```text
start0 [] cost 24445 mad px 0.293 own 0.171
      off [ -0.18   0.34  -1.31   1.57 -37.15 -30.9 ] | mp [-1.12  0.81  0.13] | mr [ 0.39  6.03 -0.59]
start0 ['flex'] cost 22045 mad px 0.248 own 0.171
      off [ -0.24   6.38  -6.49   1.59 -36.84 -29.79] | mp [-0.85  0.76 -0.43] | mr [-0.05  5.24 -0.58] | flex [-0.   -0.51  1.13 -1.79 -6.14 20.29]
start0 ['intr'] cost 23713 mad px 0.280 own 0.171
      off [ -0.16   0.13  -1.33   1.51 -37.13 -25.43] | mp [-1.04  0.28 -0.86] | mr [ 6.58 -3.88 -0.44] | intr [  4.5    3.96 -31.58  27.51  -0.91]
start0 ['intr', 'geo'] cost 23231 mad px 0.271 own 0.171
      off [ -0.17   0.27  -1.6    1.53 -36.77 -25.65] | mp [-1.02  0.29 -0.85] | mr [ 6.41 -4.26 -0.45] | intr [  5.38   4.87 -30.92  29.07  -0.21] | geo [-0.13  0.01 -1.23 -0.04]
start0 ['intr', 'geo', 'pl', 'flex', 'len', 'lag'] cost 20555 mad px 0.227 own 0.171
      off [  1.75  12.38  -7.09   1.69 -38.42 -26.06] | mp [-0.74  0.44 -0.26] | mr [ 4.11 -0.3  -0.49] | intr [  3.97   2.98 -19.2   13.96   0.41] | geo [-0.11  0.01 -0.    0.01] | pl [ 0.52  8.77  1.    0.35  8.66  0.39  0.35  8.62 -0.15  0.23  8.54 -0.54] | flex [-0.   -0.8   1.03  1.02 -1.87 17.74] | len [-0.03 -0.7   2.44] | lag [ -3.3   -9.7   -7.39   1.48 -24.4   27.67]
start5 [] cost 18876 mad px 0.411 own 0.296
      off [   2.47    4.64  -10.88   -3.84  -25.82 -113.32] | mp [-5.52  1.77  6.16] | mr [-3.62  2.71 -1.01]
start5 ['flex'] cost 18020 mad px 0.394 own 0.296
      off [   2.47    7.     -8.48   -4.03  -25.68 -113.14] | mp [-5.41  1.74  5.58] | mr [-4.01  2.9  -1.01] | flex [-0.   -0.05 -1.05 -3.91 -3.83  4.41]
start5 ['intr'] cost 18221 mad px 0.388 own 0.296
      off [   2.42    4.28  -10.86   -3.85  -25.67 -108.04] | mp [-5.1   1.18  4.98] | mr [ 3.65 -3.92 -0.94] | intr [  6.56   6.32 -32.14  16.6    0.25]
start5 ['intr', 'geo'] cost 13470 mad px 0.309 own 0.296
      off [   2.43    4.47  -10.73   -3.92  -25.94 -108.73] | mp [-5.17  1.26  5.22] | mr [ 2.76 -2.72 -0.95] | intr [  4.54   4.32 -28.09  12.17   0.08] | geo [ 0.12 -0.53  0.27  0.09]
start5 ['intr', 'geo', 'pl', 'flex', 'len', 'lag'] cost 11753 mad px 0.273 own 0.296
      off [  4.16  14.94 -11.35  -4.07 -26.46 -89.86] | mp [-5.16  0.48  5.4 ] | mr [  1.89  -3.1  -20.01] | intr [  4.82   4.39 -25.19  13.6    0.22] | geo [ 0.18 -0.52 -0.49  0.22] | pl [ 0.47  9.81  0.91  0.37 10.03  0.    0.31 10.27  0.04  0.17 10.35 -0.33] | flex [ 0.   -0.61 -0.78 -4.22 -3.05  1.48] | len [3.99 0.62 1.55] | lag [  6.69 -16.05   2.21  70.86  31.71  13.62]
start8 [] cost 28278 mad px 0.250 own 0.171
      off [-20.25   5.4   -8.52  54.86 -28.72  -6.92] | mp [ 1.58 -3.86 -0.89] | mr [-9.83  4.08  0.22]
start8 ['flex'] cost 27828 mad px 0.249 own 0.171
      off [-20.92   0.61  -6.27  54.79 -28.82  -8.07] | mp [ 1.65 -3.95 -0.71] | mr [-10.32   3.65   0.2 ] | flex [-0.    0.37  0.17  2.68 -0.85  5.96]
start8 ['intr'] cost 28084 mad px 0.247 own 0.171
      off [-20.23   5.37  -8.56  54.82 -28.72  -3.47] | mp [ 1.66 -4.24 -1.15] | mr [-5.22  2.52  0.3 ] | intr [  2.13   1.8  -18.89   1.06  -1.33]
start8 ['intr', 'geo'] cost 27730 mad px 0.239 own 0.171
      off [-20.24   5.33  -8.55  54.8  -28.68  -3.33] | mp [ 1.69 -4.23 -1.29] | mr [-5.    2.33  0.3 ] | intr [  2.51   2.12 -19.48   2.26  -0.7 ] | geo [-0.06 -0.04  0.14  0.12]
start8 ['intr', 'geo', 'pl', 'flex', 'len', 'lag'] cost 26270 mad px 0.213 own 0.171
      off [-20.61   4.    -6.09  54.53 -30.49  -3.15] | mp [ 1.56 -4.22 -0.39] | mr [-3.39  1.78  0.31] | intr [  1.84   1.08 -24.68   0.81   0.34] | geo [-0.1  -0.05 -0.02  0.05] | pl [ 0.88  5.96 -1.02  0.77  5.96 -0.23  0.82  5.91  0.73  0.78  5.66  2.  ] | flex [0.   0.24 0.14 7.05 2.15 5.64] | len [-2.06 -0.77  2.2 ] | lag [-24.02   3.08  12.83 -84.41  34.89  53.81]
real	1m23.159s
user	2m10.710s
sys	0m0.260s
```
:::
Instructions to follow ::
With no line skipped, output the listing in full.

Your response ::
```text
start0 [] cost 24445 mad px 0.293 own 0.171
      off [ -0.18   0.34  -1.31   1.57 -37.15 -30.9 ] | mp [-1.12  0.81  0.13] | mr [ 0.39  6.03 -0.59]
start0 ['flex'] cost 22045 mad px 0.248 own 0.171
      off [ -0.24   6.38  -6.49   1.59 -36.84 -29.79] | mp [-0.85  0.76 -0.43] | mr [-0.05  5.24 -0.58] | flex [-0.   -0.51  1.13 -1.79 -6.14 20.29]
start0 ['intr'] cost 23713 mad px 0.280 own 0.171
      off [ -0.16   0.13  -1.33   1.51 -37.13 -25.43] | mp [-1.04  0.28 -0.86] | mr [ 6.58 -3.88 -0.44] | intr [  4.5    3.96 -31.58  27.51  -0.91]
start0 ['intr', 'geo'] cost 23231 mad px 0.271 own 0.171
      off [ -0.17   0.27  -1.6    1.53 -36.77 -25.65] | mp [-1.02  0.29 -0.85] | mr [ 6.41 -4.26 -0.45] | intr [  5.38   4.87 -30.92  29.07  -0.21] | geo [-0.13  0.01 -1.23 -0.04]
start0 ['intr', 'geo', 'pl', 'flex', 'len', 'lag'] cost 20555 mad px 0.227 own 0.171
      off [  1.75  12.38  -7.09   1.69 -38.42 -26.06] | mp [-0.74  0.44 -0.26] | mr [ 4.11 -0.3  -0.49] | intr [  3.97   2.98 -19.2   13.96   0.41] | geo [-0.11  0.01 -0.    0.01] | pl [ 0.52  8.77  1.    0.35  8.66  0.39  0.35  8.62 -0.15  0.23  8.54 -0.54] | flex [-0.   -0.8   1.03  1.02 -1.87 17.74] | len [-0.03 -0.7   2.44] | lag [ -3.3   -9.7   -7.39   1.48 -24.4   27.67]
start5 [] cost 18876 mad px 0.411 own 0.296
      off [   2.47    4.64  -10.88   -3.84  -25.82 -113.32] | mp [-5.52  1.77  6.16] | mr [-3.62  2.71 -1.01]
start5 ['flex'] cost 18020 mad px 0.394 own 0.296
      off [   2.47    7.     -8.48   -4.03  -25.68 -113.14] | mp [-5.41  1.74  5.58] | mr [-4.01  2.9  -1.01] | flex [-0.   -0.05 -1.05 -3.91 -3.83  4.41]
start5 ['intr'] cost 18221 mad px 0.388 own 0.296
      off [   2.42    4.28  -10.86   -3.85  -25.67 -108.04] | mp [-5.1   1.18  4.98] | mr [ 3.65 -3.92 -0.94] | intr [  6.56   6.32 -32.14  16.6    0.25]
start5 ['intr', 'geo'] cost 13470 mad px 0.309 own 0.296
      off [   2.43    4.47  -10.73   -3.92  -25.94 -108.73] | mp [-5.17  1.26  5.22] | mr [ 2.76 -2.72 -0.95] | intr [  4.54   4.32 -28.09  12.17   0.08] | geo [ 0.12 -0.53  0.27  0.09]
start5 ['intr', 'geo', 'pl', 'flex', 'len', 'lag'] cost 11753 mad px 0.273 own 0.296
      off [  4.16  14.94 -11.35  -4.07 -26.46 -89.86] | mp [-5.16  0.48  5.4 ] | mr [  1.89  -3.1  -20.01] | intr [  4.82   4.39 -25.19  13.6    0.22] | geo [ 0.18 -0.52 -0.49  0.22] | pl [ 0.47  9.81  0.91  0.37 10.03  0.    0.31 10.27  0.04  0.17 10.35 -0.33] | flex [ 0.   -0.61 -0.78 -4.22 -3.05  1.48] | len [3.99 0.62 1.55] | lag [  6.69 -16.05   2.21  70.86  31.71  13.62]
start8 [] cost 28278 mad px 0.250 own 0.171
      off [-20.25   5.4   -8.52  54.86 -28.72  -6.92] | mp [ 1.58 -3.86 -0.89] | mr [-9.83  4.08  0.22]
start8 ['flex'] cost 27828 mad px 0.249 own 0.171
      off [-20.92   0.61  -6.27  54.79 -28.82  -8.07] | mp [ 1.65 -3.95 -0.71] | mr [-10.32   3.65   0.2 ] | flex [-0.    0.37  0.17  2.68 -0.85  5.96]
start8 ['intr'] cost 28084 mad px 0.247 own 0.171
      off [-20.23   5.37  -8.56  54.82 -28.72  -3.47] | mp [ 1.66 -4.24 -1.15] | mr [-5.22  2.52  0.3 ] | intr [  2.13   1.8  -18.89   1.06  -1.33]
start8 ['intr', 'geo'] cost 27730 mad px 0.239 own 0.171
      off [-20.24   5.33  -8.55  54.8  -28.68  -3.33] | mp [ 1.69 -4.23 -1.29] | mr [-5.    2.33  0.3 ] | intr [  2.51   2.12 -19.48   2.26  -0.7 ] | geo [-0.06 -0.04  0.14  0.12]
start8 ['intr', 'geo', 'pl', 'flex', 'len', 'lag'] cost 26270 mad px 0.213 own 0.171
      off [-20.61   4.    -6.09  54.53 -30.49  -3.15] | mp [ 1.56 -4.22 -0.39] | mr [-3.39  1.78  0.31] | intr [  1.84   1.08 -24.68   0.81   0.34] | geo [-0.1  -0.05 -0.02  0.05] | pl [ 0.88  5.96 -1.02  0.77  5.96 -0.23  0.82  5.91  0.73  0.78  5.66  2.  ] | flex [0.   0.24 0.14 7.05 2.15 5.64] | len [-2.06 -0.77  2.2 ] | lag [-24.02   3.08  12.83 -84.41  34.89  53.81]
real	1m23.159s
user	2m10.710s
sys	0m0.260s
```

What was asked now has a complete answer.